The bill, which directs federal resources to prevention, treatment and recovery programs with proven track records, is a boon to people like Senators Rob Portman of Ohio and Kelly Ayotte of New Hampshire, Republicans who come from states with huge drug problems and who face tough re-election battles. “Traveling around my state, I can’t tell you the number of stories I’ve heard from people in New Hampshire and what they are facing, and the number of lives that are lost,” Ms. Ayotte said in one of several floor speeches in support of the bill.
Democrats wanted supplemental funding, just as they do to help Flint and to fight the Zika virus. But when the extra funding measure failed, the scope of the problem appears to have prevented them for making good on lukewarm threats to kill the larger drug bill. “I would vote for it with the clear knowledge that anyone who votes against the supplemental funding who tries to then take credit would be dishonest,” said Senator Richard J. Durbin of Illinois, the No. 2 Senate Democrat.

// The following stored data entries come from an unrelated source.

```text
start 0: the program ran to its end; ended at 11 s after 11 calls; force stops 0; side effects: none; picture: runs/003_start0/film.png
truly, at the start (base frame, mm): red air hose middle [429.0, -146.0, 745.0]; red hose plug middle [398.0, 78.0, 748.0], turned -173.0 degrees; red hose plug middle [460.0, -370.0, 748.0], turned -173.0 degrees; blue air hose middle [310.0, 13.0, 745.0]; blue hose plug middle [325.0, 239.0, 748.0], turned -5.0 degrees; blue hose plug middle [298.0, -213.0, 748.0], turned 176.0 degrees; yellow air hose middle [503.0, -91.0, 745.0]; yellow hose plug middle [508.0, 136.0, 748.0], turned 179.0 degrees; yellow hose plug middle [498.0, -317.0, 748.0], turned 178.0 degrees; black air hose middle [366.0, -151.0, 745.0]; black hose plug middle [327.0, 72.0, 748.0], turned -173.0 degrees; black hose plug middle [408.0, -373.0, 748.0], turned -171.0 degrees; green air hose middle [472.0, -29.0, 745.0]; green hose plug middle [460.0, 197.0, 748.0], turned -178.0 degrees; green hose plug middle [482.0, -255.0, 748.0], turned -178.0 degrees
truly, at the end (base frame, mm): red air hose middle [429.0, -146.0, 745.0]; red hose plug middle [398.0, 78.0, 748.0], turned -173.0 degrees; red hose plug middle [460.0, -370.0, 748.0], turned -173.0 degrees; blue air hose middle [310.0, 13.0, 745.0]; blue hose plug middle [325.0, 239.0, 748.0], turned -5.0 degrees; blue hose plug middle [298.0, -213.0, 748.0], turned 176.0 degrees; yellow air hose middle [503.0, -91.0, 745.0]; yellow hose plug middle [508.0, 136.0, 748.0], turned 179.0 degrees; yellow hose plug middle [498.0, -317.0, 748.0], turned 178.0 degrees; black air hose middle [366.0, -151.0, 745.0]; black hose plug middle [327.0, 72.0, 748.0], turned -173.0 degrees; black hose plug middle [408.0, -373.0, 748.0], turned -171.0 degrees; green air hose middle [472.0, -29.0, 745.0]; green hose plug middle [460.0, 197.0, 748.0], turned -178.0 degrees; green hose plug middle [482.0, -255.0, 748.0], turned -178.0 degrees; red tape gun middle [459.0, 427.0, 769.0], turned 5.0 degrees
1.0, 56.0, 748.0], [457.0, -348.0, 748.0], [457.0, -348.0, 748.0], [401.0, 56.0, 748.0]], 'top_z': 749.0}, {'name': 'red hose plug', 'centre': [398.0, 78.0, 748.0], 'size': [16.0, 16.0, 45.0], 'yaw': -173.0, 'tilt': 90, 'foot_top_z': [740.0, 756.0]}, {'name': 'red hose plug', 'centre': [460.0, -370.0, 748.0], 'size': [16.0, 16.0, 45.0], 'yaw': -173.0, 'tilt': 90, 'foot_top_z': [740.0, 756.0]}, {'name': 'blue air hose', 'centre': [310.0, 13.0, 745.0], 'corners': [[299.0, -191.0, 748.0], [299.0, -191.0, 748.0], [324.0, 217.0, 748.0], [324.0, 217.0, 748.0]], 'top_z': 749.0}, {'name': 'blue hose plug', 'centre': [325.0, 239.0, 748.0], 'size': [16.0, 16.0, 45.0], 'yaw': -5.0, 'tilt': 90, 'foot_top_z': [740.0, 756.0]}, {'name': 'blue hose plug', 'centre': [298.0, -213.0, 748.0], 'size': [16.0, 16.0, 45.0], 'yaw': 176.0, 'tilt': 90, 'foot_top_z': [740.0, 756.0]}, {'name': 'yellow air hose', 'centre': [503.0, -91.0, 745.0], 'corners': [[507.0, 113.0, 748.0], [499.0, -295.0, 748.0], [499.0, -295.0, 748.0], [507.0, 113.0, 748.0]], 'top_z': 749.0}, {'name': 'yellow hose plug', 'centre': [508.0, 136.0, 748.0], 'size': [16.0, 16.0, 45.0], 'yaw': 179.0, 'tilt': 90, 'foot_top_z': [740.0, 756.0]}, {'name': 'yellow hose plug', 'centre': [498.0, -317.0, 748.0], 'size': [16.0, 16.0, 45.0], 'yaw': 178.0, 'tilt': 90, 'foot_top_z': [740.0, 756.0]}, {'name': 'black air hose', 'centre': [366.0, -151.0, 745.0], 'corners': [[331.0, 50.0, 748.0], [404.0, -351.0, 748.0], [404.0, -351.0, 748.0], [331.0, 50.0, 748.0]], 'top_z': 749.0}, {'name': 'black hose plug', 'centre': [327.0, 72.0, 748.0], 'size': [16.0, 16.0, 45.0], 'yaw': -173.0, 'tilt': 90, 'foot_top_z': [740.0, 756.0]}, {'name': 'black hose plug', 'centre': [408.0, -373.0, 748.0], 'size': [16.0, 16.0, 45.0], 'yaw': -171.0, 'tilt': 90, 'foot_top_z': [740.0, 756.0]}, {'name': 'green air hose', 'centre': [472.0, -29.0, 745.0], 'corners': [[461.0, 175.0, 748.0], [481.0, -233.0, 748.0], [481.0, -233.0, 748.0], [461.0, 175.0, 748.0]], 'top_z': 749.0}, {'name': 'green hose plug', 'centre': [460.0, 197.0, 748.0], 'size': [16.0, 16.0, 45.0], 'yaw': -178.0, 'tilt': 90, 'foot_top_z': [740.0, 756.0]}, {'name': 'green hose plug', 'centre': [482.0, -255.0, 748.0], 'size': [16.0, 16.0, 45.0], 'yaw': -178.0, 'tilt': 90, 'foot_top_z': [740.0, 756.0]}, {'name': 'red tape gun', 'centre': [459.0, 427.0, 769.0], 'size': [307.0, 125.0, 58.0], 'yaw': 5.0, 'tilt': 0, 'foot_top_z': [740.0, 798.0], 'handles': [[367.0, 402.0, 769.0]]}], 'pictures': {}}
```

Ms. Ayotte and Mr. Portman cleverly voted for the failed supplemental funding measure, offered by Senator Jeanne Shaheen, Democrat of New Hampshire, who vowed to keep fighting for more money.
An epidemic of prescription painkiller abuse has swept the United States, with overdose deaths quadrupling since the late 1990s. The Centers for Disease Control and Prevention report that opioids — which include prescription pain medications and heroin — were involved in 28,648 deaths in 2014.
Some public health experts say there has been relatively little action at the federal level, with some agencies, such as the Food and Drug Administration, even making things worse by continuing to approve new opioids in a market flooded with them.